A variety of regulatory mechanisms are involved in the nitrogen-dependent modulation of the nodule organogenesis program in legume roots


Combined nitrogen (N) sources are known to strongly affect initiation, development and functioning of Nitrogen-Fixing-Nodules whose formation is triggered by lipochitin-oligosaccharide signals secreted in the rhizospere by the Rhizobium partner. The rapid effects of N supply on nodule initiation have been mainly described when N sources are present at the moment of Rhizobium inoculation or purified Nod Factors addition. We recently reported that high ammonium nitrate growth conditions might also strongly affect the nodulation competence of Lotus japonicus plants, prior to the Rhizobium inoculation. This is a long-term effect, which suggests a change of the general nutritional status as the signal controlling the reduced nodulation capacities. The mechanisms underlying these inhibitory pathways are apparently different and the identification of the molecular actors involved may provide new insights into the linkage between N environmental changes and root organogenesis programs.

Key words: legume symbiosis, N-signalling, nodule organogenesis, rhizobium, nod factors

Plants have evolved an amazing capacity to respond quickly and in a very effective way to the environment commitments by modulating their root and shoot developmental processes. The symbiosis is an excellent example of how the plants adapt to the changing environment, as nodulation does not occur when fixed nitrogen is readily available in the soil (Fig. 1).

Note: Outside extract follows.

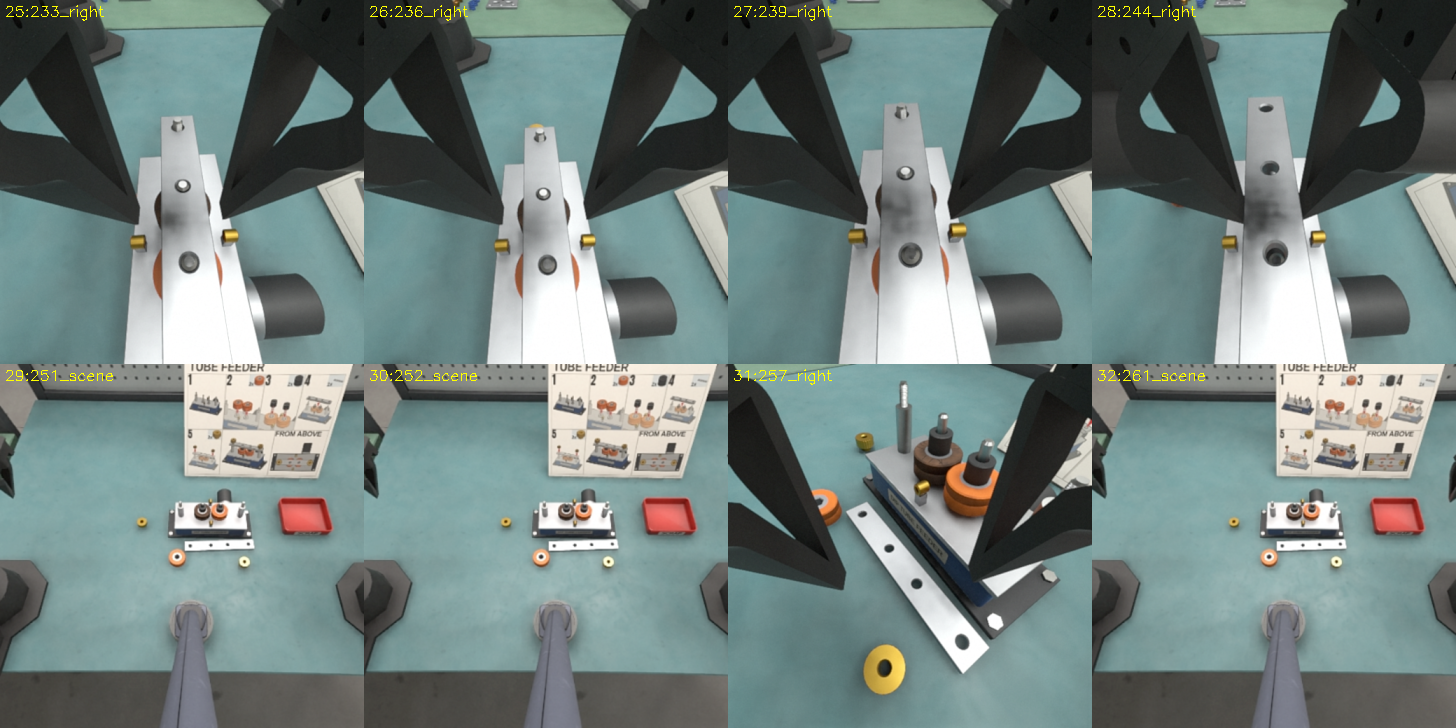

The mechanisms underlying this environmental control are not elucidated yet although the first observations on the inhibitory effect of different N sources were reported long time ago. The effect of nitrate has been extensively studied and the inhibitory action on nodule initiation seems to act locally,1,2 whereas both a systemic and local nitrate action was reported for nodules growth and N fixation activity.3,4 However, it must be taken into account that different N sources might have different effects on nodule organogenesis. We previously reported discrimination between nitrate and ammonium effects on the Nod factor dependent transduction pathway.5 Both N sources affect early stages of the cascade of events leading to nodule formation but their actions were positioned in different points on the transduction pathway. In particular, ammonium action takes place earlier than nitrate by affecting even root hair deformation events.5

Figure 1
(A) Lotus japonicus plants inoculated with Mesorhizobium loti in a N-free condition (left) and in the presence of 10 mM ammonium nitrate (right). (B) Scheme of the dual N dependent regulation of the nodulation program.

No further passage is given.